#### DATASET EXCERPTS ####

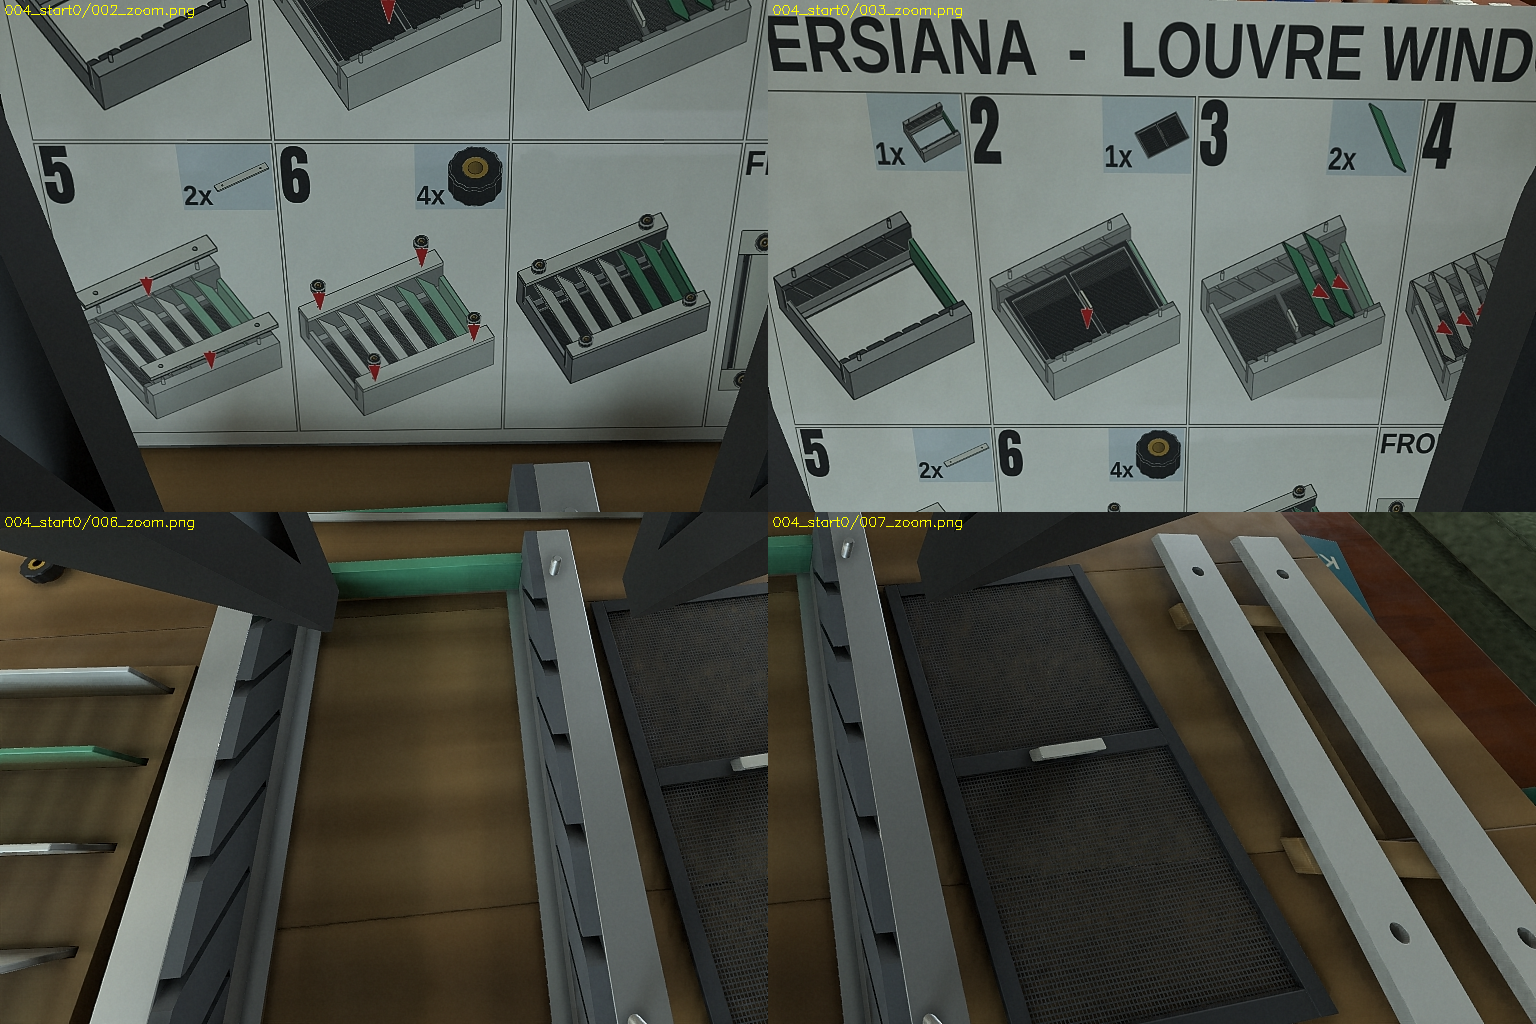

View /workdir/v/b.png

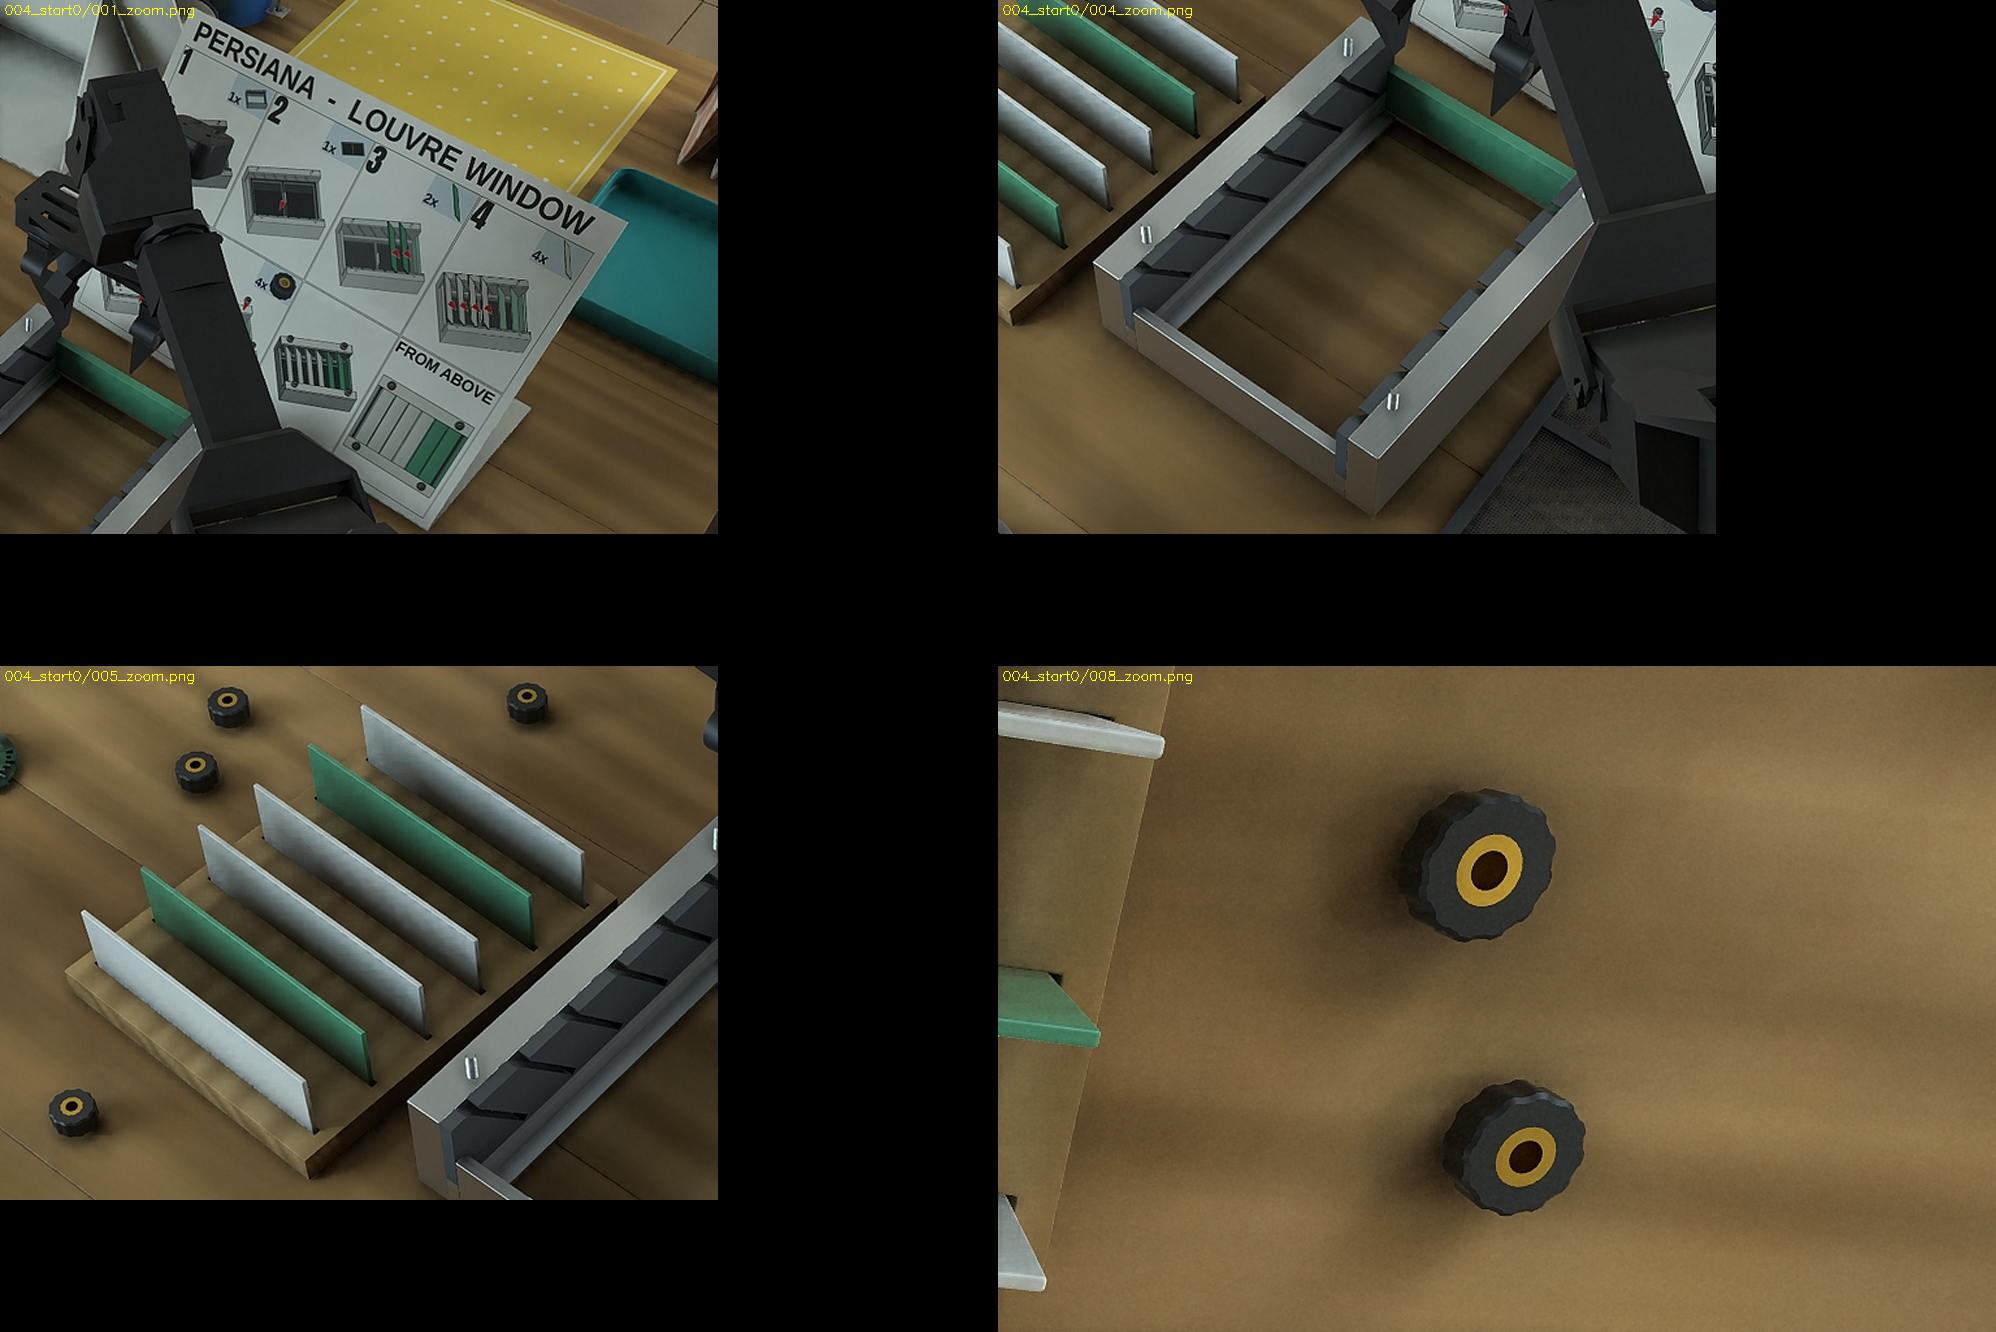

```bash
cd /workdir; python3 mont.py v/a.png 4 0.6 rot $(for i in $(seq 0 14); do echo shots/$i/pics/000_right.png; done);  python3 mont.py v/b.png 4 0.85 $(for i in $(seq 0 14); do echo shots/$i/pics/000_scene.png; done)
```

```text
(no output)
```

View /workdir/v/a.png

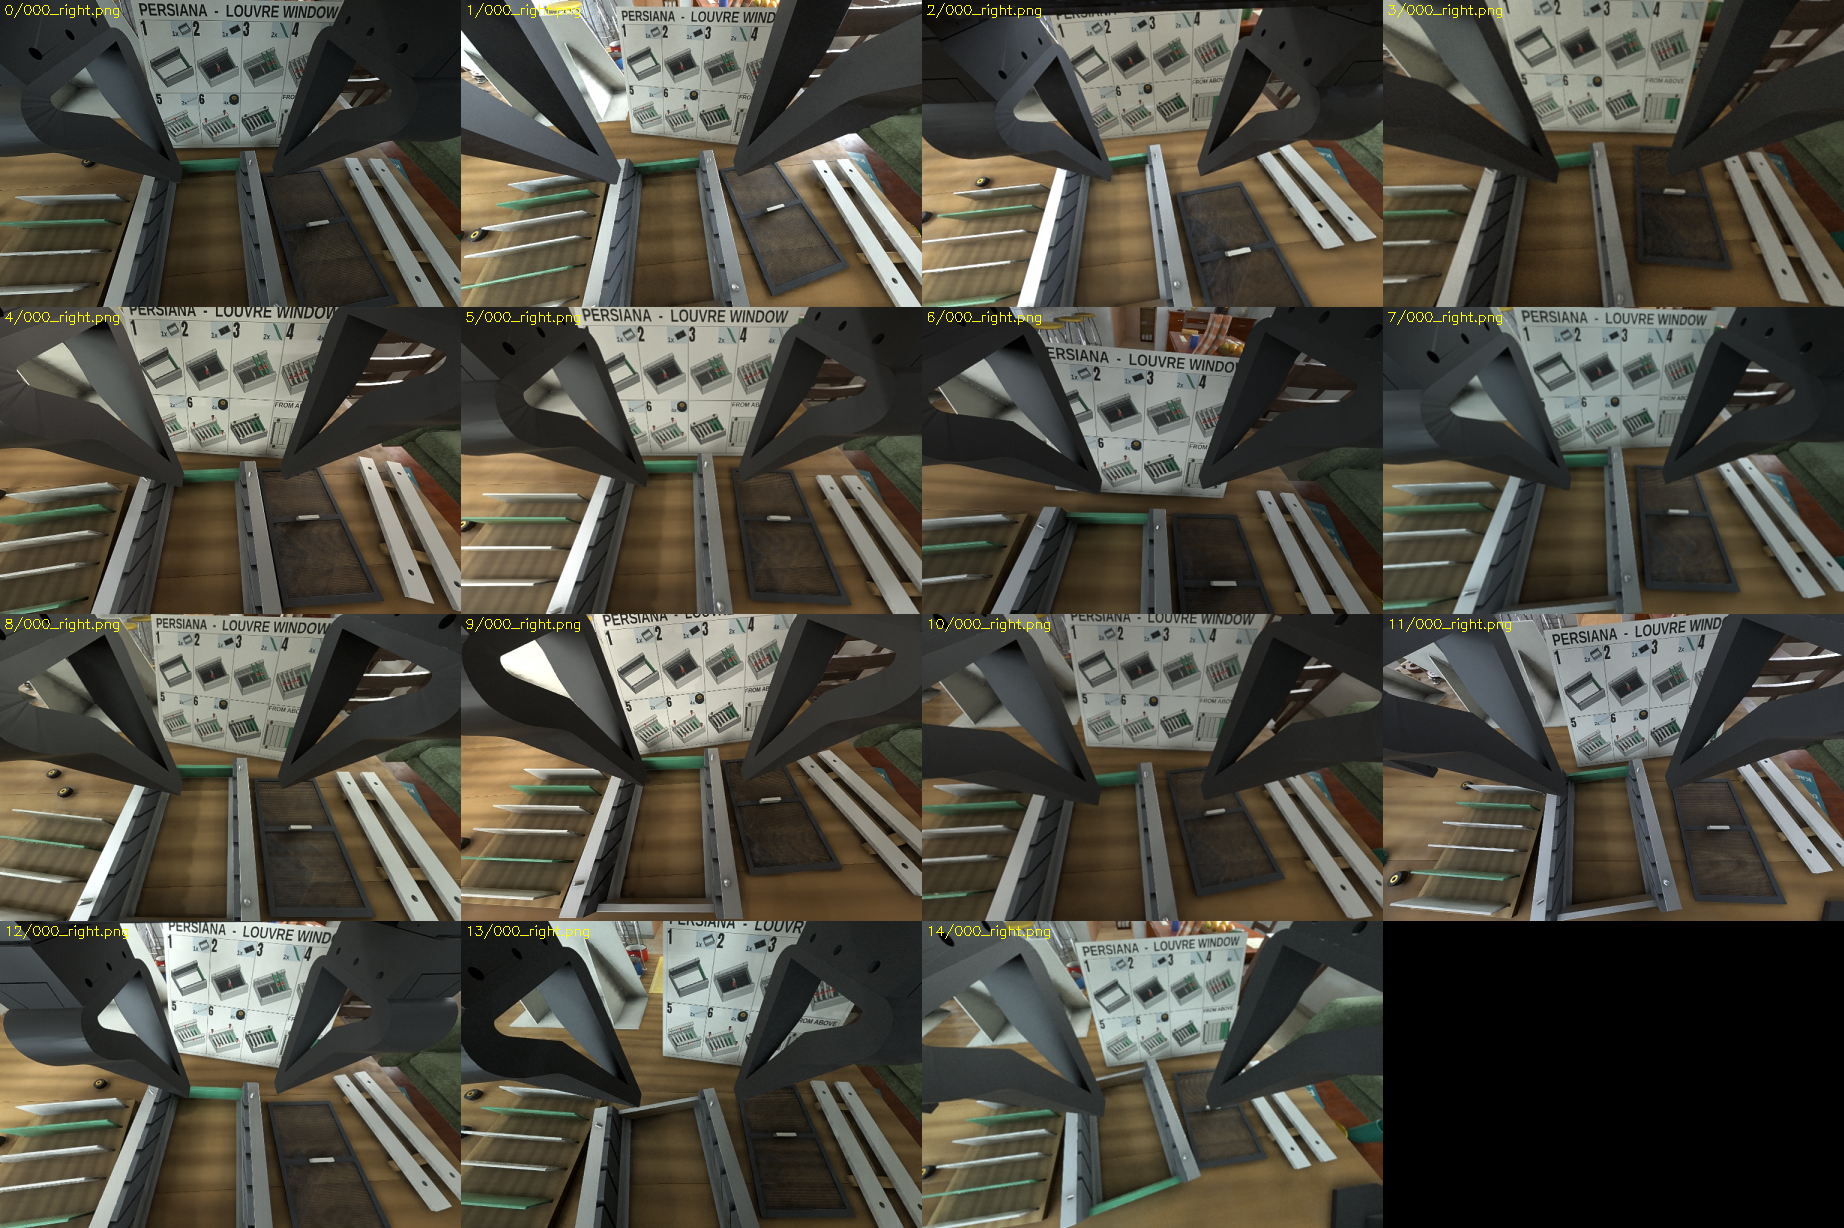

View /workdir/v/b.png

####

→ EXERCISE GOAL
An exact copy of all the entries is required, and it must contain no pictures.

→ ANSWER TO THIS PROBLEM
View /workdir/v/b.png


```bash
cd /workdir; python3 mont.py v/a.png 4 0.6 rot $(for i in $(seq 0 14); do echo shots/$i/pics/000_right.png; done);  python3 mont.py v/b.png 4 0.85 $(for i in $(seq 0 14); do echo shots/$i/pics/000_scene.png; done)
```

```text
(no output)
```

View /workdir/v/a.png


View /workdir/v/b.png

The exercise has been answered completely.